Salah satunya soal gimmick Mr J sebagai Ketua Dewan Pembina PSI periode 2025-2030. Sosok J ini seolah digiring menjurus ke Jokowi meski hingga kini masih dirahasiakan parpol pimpinan Kaesang Pangarep itu.
"Mau bikin manuver apalagi untuk memviralkan PSI? Publik enggak mempan lagi dikibulin. Manuver Jokowi membranding PSI dengan gimmick Mr J enggak akan laku di tengah utang-utang dan tekanan ekonomi," kata Direktur Gerakan Perubahan, Muslim Arbi kepada RMOL, Minggu, 12 Oktober 2025.
Alih-alih mengangkat kembali pamor positif Jokowi, Muslim justru membaca ada gelagat publik lebih tertarik jika Presiden Prabowo membersihkan kabinetnya dari orang-orang dekat Jokowi yang kerap disebut "Geng Solo".

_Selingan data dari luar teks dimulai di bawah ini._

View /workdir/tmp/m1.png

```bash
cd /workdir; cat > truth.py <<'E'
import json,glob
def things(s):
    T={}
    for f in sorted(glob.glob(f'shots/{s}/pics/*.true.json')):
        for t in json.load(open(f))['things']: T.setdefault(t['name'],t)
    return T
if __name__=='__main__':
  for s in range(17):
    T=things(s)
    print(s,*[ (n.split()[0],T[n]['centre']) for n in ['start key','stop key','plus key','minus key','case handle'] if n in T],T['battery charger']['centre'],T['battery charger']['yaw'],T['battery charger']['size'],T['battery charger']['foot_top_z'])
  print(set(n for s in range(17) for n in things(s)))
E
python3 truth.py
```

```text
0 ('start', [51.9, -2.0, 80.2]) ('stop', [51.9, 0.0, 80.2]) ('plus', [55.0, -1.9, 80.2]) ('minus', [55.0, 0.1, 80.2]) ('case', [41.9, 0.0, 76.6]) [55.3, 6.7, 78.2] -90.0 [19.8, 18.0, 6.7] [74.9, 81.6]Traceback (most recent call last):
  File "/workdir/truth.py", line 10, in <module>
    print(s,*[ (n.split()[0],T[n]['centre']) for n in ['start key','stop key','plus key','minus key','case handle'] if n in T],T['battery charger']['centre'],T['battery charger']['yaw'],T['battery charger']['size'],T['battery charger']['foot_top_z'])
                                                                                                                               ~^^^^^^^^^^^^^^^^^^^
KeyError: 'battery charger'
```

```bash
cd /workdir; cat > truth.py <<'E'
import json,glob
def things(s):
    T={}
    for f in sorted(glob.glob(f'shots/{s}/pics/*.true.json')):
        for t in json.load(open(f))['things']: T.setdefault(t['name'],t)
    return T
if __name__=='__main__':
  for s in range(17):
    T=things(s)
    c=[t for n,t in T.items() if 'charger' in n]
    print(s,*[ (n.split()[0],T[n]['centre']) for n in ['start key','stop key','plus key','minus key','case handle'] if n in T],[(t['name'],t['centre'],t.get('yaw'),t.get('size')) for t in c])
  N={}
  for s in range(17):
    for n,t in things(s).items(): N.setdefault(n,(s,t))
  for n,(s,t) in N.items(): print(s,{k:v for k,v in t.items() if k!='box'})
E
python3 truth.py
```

Contoh yang sudah dilakukan adalah dengan memecat loyalis Jokowi, Budi Arie Setiadi dari kursi Menteri Koperasi. Budi Arie kerap disorot karena namanya kerap dikait-kaitkan dengan kasus judi online di meja persidangan.
"Rakyat lebih tertarik Presiden Prabowo menumpas pejabat Geng Solo, ini lebih trending dibanding gimmick Mr J untuk kelabui publik. Rakyat pasti sudah bosan dengan gimmick menipu itu," pungkas Muslim.
Sumber: rmol
Artikel Terkait
Anies Baswedan Buka Suara: Tak Menyesal Bantu Jokowi, Tegaskan Keputusan Masa Lalu Sesuai Konteks
Larangan Demo di Bundaran HI Menuai Kritik Tajam: LBH Jakarta Tegaskan Polisi Jangan Ngarang Soal Objek Vital Nasional
Peta Kekuatan Pilpres 2029: Siapa King Maker di Balik Layar Perebutan Kursi Presiden?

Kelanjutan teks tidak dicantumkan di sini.